= Pure Dance =

Online radio station

Pure Dance is a British online radio station specialising in dance music.

== History ==
Originally active in the early 2000s, Pure Dance broadcast on satellite television and online via Windows Media Audio, RealPlayer, and mp3PRO streams. Typical music included trance, hardcore, house, and club music. Presenters included Warren Street, Dan Wood, Matt Forest, Ryan Morrison, Ben & Nixxi, Stu Allan, Billy 'Daniel' Bunter, Slipmatt, Lisa Lashes, Agnelli & Nelson, and Warp Brothers.

The station relaunched in mid-2024 and now broadcasts 24/7 online and via smart speakers, with plans to expand to small-scale DAB across the UK in 2025.

=== Closure ===
In November 2005, Pure Dance was put up for sale by its owners. It was reported at the time that the station had "a regular audience of nearly one million listeners every month, primarily in the 16–30 year old age group".

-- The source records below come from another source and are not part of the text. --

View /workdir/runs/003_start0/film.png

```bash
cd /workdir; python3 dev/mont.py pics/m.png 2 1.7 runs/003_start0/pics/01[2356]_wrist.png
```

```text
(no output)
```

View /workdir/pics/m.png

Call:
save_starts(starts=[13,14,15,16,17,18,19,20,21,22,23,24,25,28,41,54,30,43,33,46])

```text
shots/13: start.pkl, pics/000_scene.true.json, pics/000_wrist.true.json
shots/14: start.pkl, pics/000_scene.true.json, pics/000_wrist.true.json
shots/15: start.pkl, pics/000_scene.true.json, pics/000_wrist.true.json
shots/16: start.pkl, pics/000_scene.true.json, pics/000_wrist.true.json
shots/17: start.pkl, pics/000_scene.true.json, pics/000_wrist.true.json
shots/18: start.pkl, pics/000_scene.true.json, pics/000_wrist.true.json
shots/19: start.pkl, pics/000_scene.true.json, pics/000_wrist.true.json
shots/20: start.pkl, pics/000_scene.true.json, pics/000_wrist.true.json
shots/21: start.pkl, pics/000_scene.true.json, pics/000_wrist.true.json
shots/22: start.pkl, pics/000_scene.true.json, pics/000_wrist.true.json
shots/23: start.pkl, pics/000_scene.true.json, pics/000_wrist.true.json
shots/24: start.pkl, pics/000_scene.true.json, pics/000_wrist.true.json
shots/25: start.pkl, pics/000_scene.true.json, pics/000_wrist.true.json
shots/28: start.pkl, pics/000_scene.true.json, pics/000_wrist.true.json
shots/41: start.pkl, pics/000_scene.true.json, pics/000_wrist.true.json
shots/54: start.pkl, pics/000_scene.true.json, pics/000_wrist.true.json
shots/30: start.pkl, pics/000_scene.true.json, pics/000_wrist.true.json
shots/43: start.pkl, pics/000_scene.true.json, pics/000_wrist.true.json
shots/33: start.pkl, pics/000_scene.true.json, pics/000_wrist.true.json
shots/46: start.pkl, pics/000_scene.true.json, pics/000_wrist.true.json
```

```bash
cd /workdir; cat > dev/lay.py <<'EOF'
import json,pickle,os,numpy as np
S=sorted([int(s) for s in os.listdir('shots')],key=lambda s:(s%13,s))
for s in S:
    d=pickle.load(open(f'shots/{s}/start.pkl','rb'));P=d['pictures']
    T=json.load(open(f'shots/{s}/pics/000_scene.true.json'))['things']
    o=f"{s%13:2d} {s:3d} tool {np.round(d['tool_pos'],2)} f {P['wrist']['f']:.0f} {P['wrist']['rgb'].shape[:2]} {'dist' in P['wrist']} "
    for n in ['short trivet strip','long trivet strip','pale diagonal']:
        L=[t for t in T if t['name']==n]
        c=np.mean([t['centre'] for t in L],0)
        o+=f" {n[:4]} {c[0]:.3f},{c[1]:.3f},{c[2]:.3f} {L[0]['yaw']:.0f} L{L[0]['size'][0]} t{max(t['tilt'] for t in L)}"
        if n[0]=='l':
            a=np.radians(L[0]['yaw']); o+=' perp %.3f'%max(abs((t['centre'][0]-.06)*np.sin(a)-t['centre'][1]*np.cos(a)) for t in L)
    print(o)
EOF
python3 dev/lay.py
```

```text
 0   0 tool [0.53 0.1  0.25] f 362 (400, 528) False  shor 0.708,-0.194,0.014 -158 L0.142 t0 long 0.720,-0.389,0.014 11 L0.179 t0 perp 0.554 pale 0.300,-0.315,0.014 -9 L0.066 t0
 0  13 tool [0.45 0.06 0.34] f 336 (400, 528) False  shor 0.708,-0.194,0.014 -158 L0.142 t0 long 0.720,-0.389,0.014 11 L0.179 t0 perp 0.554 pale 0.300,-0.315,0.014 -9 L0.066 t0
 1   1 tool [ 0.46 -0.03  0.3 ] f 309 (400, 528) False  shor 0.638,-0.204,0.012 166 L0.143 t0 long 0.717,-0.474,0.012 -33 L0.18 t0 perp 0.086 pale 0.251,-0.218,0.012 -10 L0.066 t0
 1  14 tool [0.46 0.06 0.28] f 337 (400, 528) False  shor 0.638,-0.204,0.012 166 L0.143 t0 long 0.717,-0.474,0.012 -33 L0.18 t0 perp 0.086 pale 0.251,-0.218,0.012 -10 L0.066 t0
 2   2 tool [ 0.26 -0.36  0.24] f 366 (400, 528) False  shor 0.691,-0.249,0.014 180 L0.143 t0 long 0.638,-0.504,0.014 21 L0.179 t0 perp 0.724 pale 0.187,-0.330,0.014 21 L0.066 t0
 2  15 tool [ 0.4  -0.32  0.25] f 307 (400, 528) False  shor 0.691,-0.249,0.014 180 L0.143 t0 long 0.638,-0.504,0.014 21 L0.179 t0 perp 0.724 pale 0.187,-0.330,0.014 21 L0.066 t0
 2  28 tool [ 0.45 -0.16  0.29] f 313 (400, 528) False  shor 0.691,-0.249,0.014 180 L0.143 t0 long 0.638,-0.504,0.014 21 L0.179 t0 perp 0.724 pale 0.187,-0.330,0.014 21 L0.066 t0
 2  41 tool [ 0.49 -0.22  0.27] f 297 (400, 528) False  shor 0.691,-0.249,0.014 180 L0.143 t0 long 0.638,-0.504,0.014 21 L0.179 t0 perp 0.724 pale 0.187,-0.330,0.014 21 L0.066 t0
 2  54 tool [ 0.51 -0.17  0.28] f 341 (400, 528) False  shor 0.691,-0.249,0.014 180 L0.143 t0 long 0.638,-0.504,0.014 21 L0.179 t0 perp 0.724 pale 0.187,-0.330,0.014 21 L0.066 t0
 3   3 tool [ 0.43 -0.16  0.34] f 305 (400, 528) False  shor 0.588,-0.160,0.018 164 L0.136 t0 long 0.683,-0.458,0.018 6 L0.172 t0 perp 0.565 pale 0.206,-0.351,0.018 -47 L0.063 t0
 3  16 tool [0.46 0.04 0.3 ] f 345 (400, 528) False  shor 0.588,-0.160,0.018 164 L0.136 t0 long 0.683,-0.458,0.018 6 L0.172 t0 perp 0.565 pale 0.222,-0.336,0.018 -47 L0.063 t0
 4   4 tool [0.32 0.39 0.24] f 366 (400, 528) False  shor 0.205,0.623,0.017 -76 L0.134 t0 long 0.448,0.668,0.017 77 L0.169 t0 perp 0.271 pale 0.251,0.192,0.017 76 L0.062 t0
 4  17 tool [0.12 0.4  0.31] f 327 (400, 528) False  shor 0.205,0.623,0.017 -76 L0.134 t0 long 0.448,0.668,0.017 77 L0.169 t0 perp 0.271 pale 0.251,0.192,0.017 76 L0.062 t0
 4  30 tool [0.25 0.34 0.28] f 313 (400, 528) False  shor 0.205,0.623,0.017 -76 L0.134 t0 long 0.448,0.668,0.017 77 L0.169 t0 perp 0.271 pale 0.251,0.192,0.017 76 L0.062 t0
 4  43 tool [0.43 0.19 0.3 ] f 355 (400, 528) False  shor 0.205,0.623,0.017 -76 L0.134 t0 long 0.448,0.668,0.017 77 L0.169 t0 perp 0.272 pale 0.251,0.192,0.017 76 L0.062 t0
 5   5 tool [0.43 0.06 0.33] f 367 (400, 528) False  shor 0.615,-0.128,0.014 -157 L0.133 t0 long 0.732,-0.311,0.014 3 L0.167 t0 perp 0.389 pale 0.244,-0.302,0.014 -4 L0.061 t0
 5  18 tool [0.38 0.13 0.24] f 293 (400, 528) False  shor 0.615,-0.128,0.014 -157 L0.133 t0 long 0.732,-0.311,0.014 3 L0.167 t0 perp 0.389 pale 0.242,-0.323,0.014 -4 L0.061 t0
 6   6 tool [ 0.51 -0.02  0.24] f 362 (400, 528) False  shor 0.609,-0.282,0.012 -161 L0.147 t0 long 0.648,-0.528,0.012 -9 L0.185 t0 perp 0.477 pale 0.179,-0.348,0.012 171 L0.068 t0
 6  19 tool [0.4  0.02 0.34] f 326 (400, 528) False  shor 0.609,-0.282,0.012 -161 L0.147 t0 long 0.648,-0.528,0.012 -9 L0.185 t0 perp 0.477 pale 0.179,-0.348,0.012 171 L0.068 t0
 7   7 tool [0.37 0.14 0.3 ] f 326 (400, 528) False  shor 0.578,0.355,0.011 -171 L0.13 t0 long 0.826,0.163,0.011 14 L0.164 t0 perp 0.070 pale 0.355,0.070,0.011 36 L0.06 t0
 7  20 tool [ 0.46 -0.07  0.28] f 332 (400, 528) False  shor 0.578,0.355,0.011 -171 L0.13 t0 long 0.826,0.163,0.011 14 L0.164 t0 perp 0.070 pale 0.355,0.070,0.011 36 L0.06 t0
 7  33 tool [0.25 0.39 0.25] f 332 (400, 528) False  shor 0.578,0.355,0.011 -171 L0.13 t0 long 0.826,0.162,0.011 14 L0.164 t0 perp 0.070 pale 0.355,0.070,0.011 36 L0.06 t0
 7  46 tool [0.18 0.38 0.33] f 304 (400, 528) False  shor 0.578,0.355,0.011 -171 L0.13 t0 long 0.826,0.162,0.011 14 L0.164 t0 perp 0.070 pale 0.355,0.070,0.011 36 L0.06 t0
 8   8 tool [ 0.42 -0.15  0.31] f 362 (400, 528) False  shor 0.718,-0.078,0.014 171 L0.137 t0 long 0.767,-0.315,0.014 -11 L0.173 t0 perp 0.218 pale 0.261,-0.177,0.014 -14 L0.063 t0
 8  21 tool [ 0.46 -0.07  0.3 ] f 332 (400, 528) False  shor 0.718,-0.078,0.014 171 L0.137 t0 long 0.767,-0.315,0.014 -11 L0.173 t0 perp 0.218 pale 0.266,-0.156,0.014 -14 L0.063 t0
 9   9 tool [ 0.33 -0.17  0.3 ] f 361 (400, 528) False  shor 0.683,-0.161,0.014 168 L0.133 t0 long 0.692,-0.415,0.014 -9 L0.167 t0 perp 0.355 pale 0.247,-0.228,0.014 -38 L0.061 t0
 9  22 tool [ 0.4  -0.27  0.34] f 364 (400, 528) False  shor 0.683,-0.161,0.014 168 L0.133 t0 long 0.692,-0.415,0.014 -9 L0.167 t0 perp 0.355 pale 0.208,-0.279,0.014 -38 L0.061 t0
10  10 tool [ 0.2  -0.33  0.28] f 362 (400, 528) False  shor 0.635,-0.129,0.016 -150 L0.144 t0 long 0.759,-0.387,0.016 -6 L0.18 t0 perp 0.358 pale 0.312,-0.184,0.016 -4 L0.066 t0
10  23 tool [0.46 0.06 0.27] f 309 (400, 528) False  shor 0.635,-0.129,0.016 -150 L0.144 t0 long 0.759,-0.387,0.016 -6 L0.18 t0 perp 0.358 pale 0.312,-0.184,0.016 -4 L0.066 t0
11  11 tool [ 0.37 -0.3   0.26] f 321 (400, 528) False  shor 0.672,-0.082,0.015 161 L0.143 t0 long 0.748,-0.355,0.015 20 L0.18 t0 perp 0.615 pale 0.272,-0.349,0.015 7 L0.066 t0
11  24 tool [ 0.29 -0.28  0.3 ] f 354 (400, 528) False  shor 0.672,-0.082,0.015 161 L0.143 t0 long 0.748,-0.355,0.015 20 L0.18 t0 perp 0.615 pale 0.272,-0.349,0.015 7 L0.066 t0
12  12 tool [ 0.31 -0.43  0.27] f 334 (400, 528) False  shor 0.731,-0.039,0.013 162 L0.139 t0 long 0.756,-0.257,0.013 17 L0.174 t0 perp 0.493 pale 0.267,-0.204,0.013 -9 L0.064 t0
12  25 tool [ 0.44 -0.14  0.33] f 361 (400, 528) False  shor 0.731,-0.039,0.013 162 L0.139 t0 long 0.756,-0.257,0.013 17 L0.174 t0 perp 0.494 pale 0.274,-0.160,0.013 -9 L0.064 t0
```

The station began falling silent for long periods in January 2006, with its website and web streams going offline. It was removed from the Sky EPG in early 2006 after over two weeks of silence.

=== Relaunch ===
In April 2024, archived shows from the original station were posted to Mixcloud, and Pure Dance relaunched later that year as an online station operated by Pure Dance (Radio) Limited, holding an Ofcom Digital Sound Programme licence. In September 2025 it launched on small-scale DAB in Milton Keynes and Loughborough, and is also carried on Radioplayer, TuneIn and smart speakers.